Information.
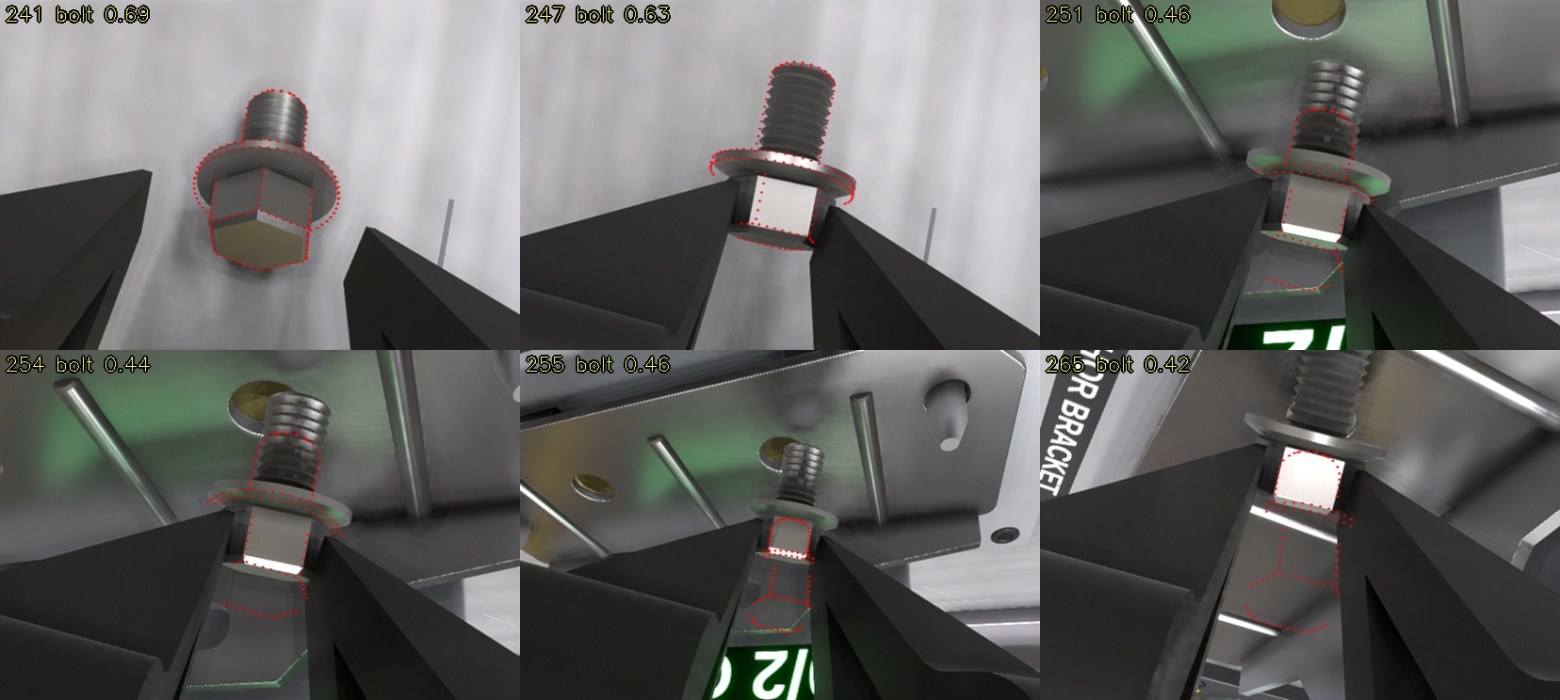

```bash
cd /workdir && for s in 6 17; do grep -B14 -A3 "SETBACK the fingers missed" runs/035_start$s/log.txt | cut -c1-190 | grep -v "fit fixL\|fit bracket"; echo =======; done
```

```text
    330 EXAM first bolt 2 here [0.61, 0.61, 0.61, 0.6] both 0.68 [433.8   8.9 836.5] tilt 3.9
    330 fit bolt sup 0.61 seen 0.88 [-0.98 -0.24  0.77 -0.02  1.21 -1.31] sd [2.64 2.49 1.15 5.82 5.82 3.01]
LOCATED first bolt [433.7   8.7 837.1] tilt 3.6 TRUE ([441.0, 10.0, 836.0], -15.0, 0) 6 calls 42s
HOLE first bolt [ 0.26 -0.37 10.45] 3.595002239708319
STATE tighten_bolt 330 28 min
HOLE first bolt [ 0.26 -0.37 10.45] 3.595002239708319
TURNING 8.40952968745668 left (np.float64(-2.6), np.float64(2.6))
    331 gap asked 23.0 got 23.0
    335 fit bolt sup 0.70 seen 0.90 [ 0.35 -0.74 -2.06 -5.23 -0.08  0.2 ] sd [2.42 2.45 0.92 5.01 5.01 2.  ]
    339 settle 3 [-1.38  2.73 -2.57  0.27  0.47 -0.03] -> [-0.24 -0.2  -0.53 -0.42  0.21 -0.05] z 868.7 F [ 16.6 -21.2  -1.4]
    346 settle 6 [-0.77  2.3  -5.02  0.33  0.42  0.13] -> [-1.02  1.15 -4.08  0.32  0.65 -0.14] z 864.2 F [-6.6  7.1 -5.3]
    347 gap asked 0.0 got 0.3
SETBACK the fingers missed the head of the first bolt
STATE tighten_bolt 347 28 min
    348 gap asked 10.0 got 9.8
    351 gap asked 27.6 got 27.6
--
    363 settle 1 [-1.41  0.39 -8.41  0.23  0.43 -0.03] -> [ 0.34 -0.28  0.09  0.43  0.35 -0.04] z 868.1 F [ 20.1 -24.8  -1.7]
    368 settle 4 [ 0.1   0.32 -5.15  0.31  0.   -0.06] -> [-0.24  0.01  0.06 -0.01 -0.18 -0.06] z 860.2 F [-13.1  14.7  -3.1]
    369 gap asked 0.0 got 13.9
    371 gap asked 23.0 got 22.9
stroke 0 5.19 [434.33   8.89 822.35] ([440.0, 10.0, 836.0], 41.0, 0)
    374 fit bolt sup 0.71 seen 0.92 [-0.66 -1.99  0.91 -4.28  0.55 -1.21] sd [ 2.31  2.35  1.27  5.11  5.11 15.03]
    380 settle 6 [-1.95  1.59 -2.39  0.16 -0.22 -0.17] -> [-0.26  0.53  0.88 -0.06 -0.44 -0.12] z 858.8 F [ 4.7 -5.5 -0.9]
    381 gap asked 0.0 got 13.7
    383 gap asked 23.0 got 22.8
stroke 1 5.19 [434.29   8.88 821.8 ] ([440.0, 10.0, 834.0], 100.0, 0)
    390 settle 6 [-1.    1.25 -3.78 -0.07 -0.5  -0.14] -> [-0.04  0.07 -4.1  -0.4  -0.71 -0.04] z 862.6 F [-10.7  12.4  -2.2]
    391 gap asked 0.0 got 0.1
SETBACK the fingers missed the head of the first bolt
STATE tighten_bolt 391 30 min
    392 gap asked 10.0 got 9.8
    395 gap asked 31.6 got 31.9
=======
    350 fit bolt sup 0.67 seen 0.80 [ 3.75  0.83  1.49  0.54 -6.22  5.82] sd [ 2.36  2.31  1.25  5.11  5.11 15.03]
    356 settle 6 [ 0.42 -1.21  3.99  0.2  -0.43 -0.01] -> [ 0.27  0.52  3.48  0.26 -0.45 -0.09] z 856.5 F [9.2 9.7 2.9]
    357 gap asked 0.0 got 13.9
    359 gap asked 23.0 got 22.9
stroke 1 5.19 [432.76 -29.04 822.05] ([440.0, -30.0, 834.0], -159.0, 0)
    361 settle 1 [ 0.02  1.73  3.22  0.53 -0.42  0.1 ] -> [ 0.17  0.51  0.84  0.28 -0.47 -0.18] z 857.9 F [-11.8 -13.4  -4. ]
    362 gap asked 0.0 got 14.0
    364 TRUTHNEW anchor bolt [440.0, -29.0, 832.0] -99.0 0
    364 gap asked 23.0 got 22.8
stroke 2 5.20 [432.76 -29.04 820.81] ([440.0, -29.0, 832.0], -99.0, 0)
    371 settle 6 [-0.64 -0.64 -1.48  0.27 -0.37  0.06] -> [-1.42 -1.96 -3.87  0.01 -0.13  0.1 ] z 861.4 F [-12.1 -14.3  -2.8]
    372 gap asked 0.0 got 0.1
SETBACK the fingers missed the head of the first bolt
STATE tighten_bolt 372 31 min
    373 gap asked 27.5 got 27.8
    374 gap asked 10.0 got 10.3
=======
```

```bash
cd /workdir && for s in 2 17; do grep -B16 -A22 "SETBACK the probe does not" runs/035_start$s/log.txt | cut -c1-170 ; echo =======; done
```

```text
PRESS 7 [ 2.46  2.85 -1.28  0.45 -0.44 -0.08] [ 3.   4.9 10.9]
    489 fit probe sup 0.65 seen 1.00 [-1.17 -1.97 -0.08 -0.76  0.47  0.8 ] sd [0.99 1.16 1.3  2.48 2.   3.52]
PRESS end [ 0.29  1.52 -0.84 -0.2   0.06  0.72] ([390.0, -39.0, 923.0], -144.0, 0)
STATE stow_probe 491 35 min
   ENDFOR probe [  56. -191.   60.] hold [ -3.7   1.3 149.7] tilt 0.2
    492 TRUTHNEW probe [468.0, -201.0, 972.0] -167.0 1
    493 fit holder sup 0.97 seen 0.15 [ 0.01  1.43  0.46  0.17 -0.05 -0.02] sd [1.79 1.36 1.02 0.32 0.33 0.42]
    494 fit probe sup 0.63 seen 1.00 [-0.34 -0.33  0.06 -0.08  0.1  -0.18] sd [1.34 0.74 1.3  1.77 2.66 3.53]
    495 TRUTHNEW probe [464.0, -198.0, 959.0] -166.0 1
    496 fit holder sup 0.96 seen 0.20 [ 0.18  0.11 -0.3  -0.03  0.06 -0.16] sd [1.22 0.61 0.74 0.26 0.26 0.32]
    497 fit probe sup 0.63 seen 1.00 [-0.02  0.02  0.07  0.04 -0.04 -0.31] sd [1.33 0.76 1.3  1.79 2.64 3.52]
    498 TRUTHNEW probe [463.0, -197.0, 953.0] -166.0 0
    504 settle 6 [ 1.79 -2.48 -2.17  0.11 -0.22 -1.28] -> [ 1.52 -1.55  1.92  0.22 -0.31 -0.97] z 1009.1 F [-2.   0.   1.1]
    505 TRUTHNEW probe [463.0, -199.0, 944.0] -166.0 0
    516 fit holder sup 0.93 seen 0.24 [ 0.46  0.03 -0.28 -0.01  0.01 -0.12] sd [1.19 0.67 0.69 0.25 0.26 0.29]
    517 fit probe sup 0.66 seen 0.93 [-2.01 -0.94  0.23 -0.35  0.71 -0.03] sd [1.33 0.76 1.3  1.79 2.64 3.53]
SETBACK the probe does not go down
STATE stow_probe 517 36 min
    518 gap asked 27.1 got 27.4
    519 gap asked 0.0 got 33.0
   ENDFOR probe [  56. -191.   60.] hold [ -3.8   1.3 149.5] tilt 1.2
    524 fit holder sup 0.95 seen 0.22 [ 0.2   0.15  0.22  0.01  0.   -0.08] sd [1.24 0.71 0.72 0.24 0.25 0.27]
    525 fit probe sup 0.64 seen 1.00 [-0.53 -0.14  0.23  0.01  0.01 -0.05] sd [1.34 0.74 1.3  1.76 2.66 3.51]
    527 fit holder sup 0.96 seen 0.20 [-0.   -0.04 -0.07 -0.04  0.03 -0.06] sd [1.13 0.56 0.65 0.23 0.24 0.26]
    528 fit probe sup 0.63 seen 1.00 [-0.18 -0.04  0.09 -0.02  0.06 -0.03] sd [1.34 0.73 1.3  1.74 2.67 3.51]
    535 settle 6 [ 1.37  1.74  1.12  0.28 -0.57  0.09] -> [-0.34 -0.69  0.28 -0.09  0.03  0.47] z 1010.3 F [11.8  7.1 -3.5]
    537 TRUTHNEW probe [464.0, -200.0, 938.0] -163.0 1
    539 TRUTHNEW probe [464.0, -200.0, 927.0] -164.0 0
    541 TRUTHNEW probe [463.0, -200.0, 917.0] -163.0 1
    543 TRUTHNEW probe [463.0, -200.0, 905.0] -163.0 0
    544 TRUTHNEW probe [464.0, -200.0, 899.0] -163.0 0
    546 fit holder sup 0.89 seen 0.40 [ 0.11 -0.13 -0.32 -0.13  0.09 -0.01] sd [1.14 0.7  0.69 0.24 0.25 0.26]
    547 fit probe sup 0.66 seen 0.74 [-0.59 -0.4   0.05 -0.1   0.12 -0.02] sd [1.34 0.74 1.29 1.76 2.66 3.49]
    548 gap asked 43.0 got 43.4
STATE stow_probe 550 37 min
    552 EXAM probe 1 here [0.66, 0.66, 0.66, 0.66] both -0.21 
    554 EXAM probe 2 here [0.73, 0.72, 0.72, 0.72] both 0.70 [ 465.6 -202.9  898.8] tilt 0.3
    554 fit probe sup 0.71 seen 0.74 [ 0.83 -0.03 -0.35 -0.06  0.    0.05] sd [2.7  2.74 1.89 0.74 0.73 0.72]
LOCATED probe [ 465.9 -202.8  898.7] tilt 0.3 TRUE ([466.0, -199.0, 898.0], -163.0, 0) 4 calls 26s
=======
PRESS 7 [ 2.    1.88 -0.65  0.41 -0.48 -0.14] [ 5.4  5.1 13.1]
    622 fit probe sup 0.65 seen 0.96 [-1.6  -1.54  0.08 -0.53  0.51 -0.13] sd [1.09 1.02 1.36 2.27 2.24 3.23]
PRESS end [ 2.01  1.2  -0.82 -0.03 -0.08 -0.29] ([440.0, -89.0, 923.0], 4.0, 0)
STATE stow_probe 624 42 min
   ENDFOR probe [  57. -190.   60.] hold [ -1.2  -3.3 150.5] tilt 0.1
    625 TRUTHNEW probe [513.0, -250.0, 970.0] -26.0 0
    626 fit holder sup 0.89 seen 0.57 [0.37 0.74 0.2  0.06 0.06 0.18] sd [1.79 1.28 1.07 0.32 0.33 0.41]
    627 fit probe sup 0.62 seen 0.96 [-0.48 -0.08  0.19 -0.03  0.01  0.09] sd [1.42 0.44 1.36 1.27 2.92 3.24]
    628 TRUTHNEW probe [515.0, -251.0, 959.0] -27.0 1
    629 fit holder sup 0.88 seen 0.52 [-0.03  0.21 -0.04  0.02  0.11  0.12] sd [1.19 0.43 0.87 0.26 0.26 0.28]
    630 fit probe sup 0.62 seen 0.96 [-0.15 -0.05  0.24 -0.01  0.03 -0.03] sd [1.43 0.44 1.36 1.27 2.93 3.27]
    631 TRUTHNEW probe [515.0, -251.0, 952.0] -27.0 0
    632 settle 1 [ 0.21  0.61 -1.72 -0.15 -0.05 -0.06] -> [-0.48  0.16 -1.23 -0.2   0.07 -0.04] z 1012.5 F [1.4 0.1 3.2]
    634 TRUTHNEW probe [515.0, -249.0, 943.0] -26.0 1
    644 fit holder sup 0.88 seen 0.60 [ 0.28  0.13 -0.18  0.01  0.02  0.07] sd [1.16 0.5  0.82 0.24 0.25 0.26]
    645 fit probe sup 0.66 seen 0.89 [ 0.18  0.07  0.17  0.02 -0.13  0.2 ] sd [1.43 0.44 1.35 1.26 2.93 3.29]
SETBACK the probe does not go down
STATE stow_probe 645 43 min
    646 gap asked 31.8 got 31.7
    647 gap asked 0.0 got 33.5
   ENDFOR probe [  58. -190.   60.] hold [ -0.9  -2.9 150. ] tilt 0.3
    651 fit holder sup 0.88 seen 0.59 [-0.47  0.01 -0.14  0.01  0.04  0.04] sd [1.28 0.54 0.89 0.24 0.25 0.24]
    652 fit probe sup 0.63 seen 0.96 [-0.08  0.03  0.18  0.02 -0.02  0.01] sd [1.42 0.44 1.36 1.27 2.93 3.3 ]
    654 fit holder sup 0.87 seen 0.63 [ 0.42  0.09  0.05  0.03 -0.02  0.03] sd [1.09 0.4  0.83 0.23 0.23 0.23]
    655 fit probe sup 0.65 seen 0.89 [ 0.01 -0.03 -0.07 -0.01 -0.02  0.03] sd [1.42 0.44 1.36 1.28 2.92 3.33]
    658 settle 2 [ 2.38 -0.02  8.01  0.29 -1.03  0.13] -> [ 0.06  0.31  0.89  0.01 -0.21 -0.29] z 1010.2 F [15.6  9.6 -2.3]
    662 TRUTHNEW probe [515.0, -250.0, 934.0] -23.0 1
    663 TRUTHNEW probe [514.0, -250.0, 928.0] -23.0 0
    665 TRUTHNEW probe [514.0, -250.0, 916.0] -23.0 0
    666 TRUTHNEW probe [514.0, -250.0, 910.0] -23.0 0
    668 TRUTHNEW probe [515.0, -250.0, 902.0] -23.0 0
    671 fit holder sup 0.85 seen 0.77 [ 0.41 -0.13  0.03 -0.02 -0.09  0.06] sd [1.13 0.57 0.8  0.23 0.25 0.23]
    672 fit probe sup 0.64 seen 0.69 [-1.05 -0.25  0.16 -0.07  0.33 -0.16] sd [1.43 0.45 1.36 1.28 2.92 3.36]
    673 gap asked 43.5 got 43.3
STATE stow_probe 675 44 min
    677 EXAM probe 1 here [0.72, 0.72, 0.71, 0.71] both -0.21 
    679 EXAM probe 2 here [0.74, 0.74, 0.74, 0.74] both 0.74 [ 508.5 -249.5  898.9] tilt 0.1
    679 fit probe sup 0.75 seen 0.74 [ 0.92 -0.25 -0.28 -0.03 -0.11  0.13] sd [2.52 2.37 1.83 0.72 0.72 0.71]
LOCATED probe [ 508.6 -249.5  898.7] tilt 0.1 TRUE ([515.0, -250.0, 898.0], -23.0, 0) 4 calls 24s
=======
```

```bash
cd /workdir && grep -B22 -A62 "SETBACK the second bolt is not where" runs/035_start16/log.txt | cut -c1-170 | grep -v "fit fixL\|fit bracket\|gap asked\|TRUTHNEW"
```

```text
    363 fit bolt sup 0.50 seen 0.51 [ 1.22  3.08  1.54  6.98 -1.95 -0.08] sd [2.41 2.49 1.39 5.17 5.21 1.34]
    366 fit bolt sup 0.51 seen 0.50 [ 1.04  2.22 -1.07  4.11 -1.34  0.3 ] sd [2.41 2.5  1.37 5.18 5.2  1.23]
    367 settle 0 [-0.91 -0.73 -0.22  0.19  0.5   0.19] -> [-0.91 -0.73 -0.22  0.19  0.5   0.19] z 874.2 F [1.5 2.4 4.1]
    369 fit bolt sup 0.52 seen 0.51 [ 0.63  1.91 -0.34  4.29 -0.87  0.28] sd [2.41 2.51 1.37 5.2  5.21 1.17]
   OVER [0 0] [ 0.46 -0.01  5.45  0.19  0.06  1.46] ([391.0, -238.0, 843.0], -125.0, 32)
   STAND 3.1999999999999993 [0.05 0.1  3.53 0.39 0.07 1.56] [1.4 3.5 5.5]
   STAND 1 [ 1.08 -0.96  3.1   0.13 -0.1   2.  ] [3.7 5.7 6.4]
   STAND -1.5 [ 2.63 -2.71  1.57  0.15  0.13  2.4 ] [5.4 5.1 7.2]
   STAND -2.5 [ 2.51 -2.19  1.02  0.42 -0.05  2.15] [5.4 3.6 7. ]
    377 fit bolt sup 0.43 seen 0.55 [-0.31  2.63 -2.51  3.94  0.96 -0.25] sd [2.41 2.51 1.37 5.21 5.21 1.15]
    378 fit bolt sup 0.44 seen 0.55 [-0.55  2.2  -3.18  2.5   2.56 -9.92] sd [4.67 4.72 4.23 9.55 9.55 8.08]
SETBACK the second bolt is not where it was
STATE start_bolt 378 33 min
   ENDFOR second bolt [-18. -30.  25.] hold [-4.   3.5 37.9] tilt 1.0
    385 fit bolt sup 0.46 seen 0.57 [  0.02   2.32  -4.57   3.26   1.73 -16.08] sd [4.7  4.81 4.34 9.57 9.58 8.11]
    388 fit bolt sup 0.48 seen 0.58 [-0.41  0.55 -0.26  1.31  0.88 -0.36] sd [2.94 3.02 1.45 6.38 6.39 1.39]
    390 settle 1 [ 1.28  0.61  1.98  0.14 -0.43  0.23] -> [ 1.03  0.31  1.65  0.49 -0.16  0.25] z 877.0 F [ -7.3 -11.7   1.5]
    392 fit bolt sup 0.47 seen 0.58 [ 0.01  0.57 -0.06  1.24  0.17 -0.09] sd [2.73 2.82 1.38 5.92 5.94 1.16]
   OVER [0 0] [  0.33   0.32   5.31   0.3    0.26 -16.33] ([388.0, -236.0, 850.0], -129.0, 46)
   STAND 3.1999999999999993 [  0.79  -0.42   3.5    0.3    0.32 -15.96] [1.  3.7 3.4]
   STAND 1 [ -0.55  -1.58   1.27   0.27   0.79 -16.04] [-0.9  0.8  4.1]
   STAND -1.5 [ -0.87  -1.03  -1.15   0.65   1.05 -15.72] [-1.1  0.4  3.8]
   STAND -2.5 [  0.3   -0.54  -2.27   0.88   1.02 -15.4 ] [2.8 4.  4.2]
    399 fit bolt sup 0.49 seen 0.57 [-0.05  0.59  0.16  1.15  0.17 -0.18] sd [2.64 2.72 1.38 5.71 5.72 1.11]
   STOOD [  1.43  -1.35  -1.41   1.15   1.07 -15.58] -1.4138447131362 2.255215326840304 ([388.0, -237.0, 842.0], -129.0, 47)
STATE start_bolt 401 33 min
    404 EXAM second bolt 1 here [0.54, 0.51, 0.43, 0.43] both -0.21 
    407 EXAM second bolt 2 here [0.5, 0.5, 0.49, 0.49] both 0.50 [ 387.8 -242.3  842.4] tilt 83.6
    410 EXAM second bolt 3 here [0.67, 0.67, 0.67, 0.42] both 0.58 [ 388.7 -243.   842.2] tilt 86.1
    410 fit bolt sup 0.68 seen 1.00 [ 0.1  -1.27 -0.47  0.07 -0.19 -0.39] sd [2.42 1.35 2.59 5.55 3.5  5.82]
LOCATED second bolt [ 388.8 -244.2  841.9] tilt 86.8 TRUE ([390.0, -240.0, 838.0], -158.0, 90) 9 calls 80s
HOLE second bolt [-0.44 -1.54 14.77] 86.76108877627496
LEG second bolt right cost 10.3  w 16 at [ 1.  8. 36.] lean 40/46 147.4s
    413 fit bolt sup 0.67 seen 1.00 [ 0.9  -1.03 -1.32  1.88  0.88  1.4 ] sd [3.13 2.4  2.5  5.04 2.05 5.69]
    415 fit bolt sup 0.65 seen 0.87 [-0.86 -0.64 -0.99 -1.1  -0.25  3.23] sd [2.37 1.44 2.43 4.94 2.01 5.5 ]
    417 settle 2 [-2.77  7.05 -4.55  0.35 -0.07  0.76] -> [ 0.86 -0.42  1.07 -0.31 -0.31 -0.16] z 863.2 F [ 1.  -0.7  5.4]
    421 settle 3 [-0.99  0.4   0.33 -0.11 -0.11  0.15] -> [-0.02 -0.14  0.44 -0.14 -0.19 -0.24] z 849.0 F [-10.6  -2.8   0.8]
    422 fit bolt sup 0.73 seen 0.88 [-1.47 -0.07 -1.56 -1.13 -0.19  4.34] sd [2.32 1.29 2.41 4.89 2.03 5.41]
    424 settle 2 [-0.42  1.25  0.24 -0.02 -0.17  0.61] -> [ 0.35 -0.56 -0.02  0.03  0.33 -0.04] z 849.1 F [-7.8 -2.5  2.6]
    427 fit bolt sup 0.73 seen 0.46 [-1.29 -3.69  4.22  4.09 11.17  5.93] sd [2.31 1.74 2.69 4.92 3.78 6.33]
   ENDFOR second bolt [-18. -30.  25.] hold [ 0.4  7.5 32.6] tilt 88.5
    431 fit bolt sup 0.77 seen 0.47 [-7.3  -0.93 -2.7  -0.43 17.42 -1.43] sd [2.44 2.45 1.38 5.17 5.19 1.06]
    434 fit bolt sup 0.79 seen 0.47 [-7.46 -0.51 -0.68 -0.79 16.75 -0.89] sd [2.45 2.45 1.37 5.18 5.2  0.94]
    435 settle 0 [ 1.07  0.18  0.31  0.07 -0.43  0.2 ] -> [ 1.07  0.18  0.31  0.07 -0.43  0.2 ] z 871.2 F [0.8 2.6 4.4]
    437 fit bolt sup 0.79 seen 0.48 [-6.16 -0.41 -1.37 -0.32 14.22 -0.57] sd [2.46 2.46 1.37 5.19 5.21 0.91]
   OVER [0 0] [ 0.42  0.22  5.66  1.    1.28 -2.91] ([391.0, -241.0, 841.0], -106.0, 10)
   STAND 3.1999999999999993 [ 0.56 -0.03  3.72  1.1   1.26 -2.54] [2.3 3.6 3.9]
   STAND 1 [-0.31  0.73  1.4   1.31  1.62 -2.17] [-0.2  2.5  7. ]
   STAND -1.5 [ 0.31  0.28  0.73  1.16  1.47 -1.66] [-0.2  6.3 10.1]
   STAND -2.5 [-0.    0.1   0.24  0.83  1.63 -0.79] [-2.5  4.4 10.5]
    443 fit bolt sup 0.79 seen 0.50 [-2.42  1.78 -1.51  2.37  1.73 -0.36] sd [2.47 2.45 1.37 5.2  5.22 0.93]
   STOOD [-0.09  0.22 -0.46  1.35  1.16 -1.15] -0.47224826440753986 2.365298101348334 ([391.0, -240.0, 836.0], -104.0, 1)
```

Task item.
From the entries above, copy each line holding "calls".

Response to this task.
LOCATED first bolt [433.7   8.7 837.1] tilt 3.6 TRUE ([441.0, 10.0, 836.0], -15.0, 0) 6 calls 42s
LOCATED probe [ 465.9 -202.8  898.7] tilt 0.3 TRUE ([466.0, -199.0, 898.0], -163.0, 0) 4 calls 26s
LOCATED probe [ 508.6 -249.5  898.7] tilt 0.1 TRUE ([515.0, -250.0, 898.0], -23.0, 0) 4 calls 24s
LOCATED second bolt [ 388.8 -244.2  841.9] tilt 86.8 TRUE ([390.0, -240.0, 838.0], -158.0, 90) 9 calls 80s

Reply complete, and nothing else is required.